Barone On Biden’s Leftward Lunge

Michael Barone’s July 6 column, “Who’s Behind Biden’s Leftward Lunge?,” is as impressive as usual, though a bit more idiosyncratic than his normal commentary.

You should read his column, but, briefly, Barone argues that Biden’s views reflected those of his Delaware friends and constituents from 1972-1996. After that, when Delaware became safely Democratic,Biden too moved left, but more left because of the influence of his son (the execrable Hunter, daughter Ashley, and grandchildren). “So,” Barone concludes, “are Biden’s two surviving children or his grandchildren behind his unpopular leftward lunge? I don’t know. I just advance a hypothesis. But have you seen a more plausible one?”

Perhaps Biden’s leftward lurch is the product of his continuing weekends, and more, in Delaware and the influence of the young(er) members of his family, but I have a different hypothesis, perhaps no more plausible than the influence of Delaware and Hunter et al. as trend reinforcing woke progressives.

Despite the many twists and turns and even contradictions of Biden’s positions over the many decades of his career — against and for busing; against and for abortion; against and for and against and for eliminating the filibuster; against and for approving a new Supreme Court justice close to a national election — Biden has been remarkably if surprisingly consistent from the moment he stepped into the Senate. Insofar as he has moved left, it is not because he has changed his mind or his principles (assuming he has some of either).

Every time he looked in the mirror he saw a future president. And he also saw a person he, his family, his priests could easily recognize and approve: a devout true believer. As a child and young man his devotion was to the Catholic Church; as he moved into and up in politics he remained equally devout, but the Democratic Party became his new church. Thus the various positions he adopted were always put forth with the passion of a true believer, not simply politics. For example, his almost unending 1995 speech defending the sanctity of the filibuster — in his presentation the survival of the republic depended on it — was destined to be “one of the most important speeches for historical purposes that I will have given in the 32 years since I have been in the Senate.”

In short, I believe all of his apparently heart-felt and passionate policy positions — and then reversals of those policy positions — were calculated to help him move up the internal ladder of the Democratic Party. Back in 2008, for example, I discussed “an Irish-Catholic politician, born in Scranton, Pa., blessed with the gift of gab, an influential leader of his party with a very progressive record but someone with a strong appeal to Reagan Democrats, union members, blue collar workers.” But that wasn’t Biden; it was Bob Casey, former governor of Pennsylvania, who, unlike Biden, remained faithful to his actually principled opposition to abortion and was consequently shunned by the Democratic Party.

Initially Biden was the altar boy of the old guard Democratic priests like Robert Byrd, Strom Thurmond, and even James Eastland. As their influence faded and then became controversial, he moved to the center and slightly beyond. His views reflected the position he chose to occupy in the party rather than vice versa. Finally president, he wanted, as he did and does, to be regarded as a “transformational” historical figure. “Biden relished,” as the Washington Post put it, “suddenly being compared by historians to Lyndon B. Johnson and Franklin D. Roosevelt.”

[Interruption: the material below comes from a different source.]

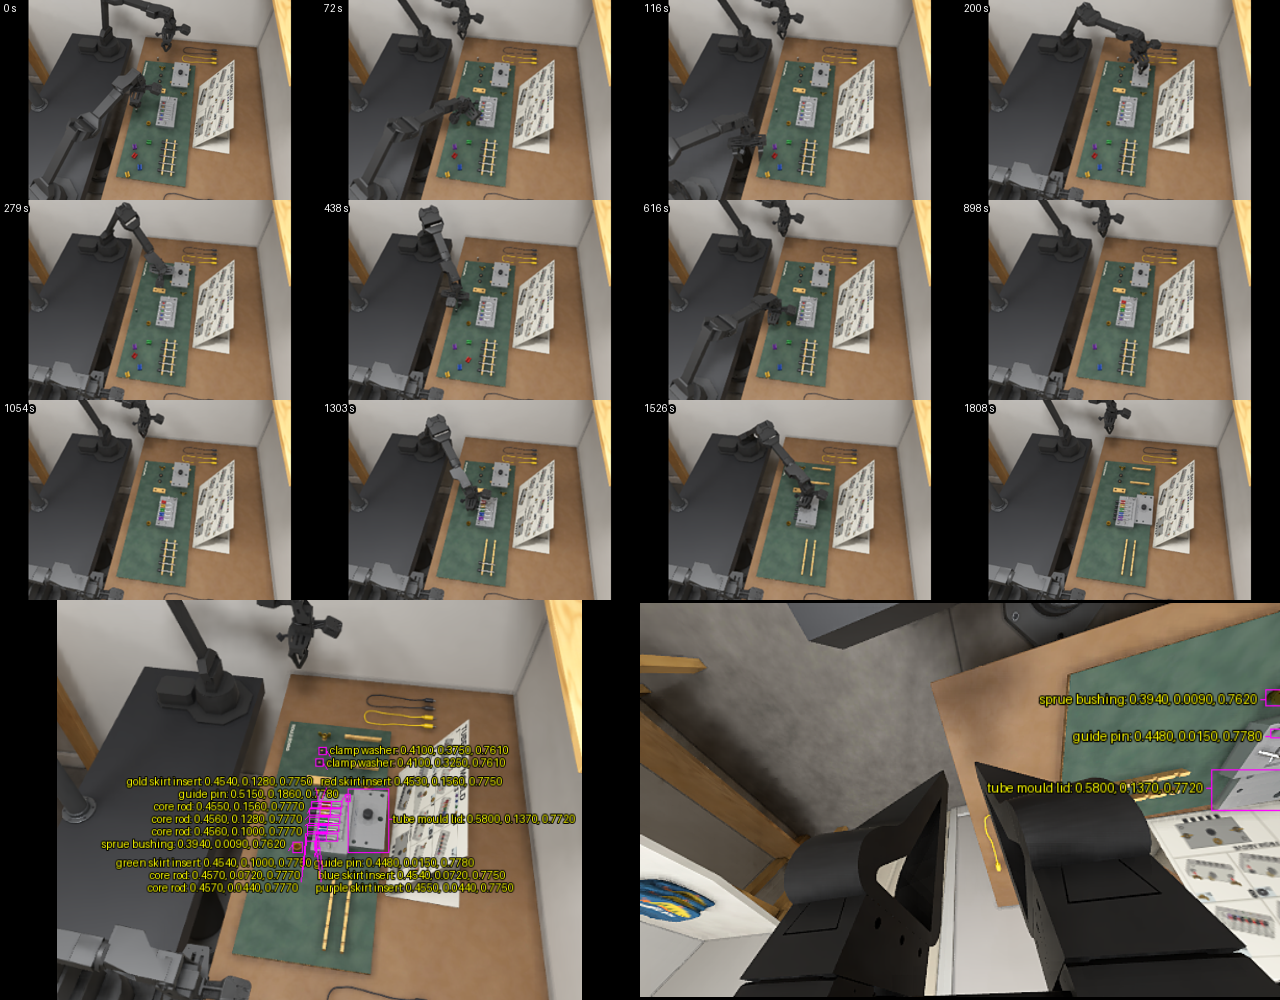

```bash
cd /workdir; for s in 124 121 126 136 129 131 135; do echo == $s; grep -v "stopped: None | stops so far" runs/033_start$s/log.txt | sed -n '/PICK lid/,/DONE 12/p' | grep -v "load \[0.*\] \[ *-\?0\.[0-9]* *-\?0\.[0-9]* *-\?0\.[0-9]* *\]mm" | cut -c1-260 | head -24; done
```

Actually, I don’t think he was or is that modest. I think he all along has had he eye on Mt. Rushmore, and he recognized that the way to become “transformational” was not to achieve normal legislative victories, which require compromise to achieve partial, limited measures, but to go for broke by using his slim majority to enact as much as possible of the woke, progressive agenda that animates the energetic base of the party he now heads. His “leftward lunge,” in short, like all his other abandonments of earlier positions, was produced by his calculation of the best place to be in order to be the most successful Democrat he could be. Unless he’s become stupid in his old age he must know that he could be a more successful president if he compromised not only with Republicans but with his few critics in his own party, but that sort of incremental success would not be “transformational,” would not elevate him to the ranks of the great Democrats.

Let’s hope that what he actually achieves is what one who goes for broke and loses usually receives.

Say What?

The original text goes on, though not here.